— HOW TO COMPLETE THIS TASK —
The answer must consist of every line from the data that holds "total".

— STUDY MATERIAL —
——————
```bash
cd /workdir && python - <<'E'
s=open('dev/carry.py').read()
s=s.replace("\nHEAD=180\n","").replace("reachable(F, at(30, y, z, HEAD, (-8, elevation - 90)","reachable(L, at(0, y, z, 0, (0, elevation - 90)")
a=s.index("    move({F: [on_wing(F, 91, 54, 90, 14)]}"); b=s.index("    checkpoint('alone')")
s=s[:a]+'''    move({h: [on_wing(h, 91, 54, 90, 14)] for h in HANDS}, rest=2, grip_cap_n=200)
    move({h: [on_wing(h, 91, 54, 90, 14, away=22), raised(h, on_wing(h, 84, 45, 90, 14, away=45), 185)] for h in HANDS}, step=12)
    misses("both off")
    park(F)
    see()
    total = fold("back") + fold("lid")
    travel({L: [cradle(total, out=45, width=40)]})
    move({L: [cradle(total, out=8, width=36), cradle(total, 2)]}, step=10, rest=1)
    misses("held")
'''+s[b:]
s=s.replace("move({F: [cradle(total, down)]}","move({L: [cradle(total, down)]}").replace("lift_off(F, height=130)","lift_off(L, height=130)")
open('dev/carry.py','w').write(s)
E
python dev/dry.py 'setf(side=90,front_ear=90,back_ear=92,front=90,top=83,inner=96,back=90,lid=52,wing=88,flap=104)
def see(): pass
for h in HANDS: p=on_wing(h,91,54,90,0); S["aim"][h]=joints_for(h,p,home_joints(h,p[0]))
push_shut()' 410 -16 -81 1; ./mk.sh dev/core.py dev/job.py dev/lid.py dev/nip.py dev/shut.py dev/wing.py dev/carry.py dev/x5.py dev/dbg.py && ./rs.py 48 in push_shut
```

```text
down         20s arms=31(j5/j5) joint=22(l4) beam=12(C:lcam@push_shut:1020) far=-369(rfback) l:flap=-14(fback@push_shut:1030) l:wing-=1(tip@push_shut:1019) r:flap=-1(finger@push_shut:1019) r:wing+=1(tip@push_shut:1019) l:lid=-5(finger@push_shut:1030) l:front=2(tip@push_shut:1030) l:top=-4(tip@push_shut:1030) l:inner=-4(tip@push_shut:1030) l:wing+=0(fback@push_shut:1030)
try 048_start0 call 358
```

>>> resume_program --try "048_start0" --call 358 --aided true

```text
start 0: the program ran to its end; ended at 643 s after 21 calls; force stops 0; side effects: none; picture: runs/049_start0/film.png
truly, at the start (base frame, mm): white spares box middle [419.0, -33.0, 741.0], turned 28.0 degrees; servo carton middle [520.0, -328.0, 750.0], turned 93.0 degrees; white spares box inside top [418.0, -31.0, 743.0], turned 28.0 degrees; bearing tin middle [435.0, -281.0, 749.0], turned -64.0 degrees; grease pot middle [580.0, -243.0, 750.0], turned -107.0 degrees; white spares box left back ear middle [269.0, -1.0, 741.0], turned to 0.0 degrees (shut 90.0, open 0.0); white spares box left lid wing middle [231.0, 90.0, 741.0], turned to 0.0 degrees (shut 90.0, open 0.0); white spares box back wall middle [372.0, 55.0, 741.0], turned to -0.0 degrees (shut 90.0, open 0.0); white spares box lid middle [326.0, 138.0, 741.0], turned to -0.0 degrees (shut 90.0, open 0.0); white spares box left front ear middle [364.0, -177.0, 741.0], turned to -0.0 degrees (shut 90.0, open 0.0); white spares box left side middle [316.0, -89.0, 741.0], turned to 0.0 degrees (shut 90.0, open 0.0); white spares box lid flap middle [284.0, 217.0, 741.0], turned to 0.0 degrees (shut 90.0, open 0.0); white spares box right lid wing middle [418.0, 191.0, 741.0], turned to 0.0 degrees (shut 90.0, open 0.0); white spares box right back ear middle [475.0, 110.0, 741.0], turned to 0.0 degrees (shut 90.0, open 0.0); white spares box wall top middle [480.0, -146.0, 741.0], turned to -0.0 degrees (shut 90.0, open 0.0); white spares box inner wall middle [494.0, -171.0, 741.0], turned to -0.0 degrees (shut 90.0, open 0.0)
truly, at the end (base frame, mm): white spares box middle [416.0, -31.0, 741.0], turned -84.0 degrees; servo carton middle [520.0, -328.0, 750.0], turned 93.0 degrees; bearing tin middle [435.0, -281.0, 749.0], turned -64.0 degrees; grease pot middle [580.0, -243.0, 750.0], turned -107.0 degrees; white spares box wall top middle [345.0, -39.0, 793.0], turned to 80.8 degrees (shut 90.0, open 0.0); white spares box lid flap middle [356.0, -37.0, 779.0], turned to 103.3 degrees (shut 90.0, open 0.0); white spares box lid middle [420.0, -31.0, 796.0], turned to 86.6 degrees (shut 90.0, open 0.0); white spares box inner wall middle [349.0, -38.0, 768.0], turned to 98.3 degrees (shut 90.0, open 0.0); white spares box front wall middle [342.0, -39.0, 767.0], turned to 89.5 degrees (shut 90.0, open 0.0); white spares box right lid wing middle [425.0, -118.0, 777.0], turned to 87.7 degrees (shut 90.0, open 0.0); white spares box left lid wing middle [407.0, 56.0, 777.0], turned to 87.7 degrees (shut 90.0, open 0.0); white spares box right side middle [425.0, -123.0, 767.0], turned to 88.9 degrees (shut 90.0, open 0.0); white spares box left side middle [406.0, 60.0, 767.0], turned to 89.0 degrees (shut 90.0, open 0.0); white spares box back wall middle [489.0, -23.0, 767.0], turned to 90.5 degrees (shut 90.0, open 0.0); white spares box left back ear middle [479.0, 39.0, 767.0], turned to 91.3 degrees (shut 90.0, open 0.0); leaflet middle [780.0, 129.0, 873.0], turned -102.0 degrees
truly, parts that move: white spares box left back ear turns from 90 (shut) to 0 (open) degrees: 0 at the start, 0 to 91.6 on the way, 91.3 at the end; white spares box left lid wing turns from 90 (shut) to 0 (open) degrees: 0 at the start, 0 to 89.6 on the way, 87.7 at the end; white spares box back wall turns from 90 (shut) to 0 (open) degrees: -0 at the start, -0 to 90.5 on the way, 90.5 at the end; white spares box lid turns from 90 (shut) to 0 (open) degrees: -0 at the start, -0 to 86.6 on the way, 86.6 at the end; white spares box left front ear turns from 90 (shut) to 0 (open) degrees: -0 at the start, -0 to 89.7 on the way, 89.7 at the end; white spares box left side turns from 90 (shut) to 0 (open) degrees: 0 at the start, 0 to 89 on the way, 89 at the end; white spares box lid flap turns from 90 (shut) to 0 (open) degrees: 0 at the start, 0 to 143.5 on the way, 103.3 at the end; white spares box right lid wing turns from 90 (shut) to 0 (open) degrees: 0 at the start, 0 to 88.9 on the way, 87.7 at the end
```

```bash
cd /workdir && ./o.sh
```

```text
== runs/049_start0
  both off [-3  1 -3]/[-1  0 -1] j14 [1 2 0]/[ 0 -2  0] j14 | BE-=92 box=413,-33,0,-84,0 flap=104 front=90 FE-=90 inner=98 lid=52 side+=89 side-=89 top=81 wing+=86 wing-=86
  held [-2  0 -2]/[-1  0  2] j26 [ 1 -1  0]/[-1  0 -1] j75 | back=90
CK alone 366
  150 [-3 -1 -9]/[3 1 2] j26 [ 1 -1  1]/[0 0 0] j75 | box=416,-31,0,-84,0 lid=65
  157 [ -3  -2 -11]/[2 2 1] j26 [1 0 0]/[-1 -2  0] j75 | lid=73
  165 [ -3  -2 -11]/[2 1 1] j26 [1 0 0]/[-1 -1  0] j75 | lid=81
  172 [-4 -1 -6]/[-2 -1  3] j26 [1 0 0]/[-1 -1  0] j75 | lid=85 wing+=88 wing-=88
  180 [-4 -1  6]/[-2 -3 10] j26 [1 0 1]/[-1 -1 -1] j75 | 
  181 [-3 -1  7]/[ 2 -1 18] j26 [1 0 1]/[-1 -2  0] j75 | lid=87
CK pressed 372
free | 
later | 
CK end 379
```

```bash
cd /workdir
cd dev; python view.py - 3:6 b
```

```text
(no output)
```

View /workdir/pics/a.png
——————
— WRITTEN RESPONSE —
    total = fold("back") + fold("lid")
    travel({L: [cradle(total, out=45, width=40)]})
    move({L: [cradle(total, out=8, width=36), cradle(total, 2)]}, step=10, rest=1)
s=s.replace("move({F: [cradle(total, down)]}","move({L: [cradle(total, down)]}").replace("lift_off(F, height=130)","lift_off(L, height=130)")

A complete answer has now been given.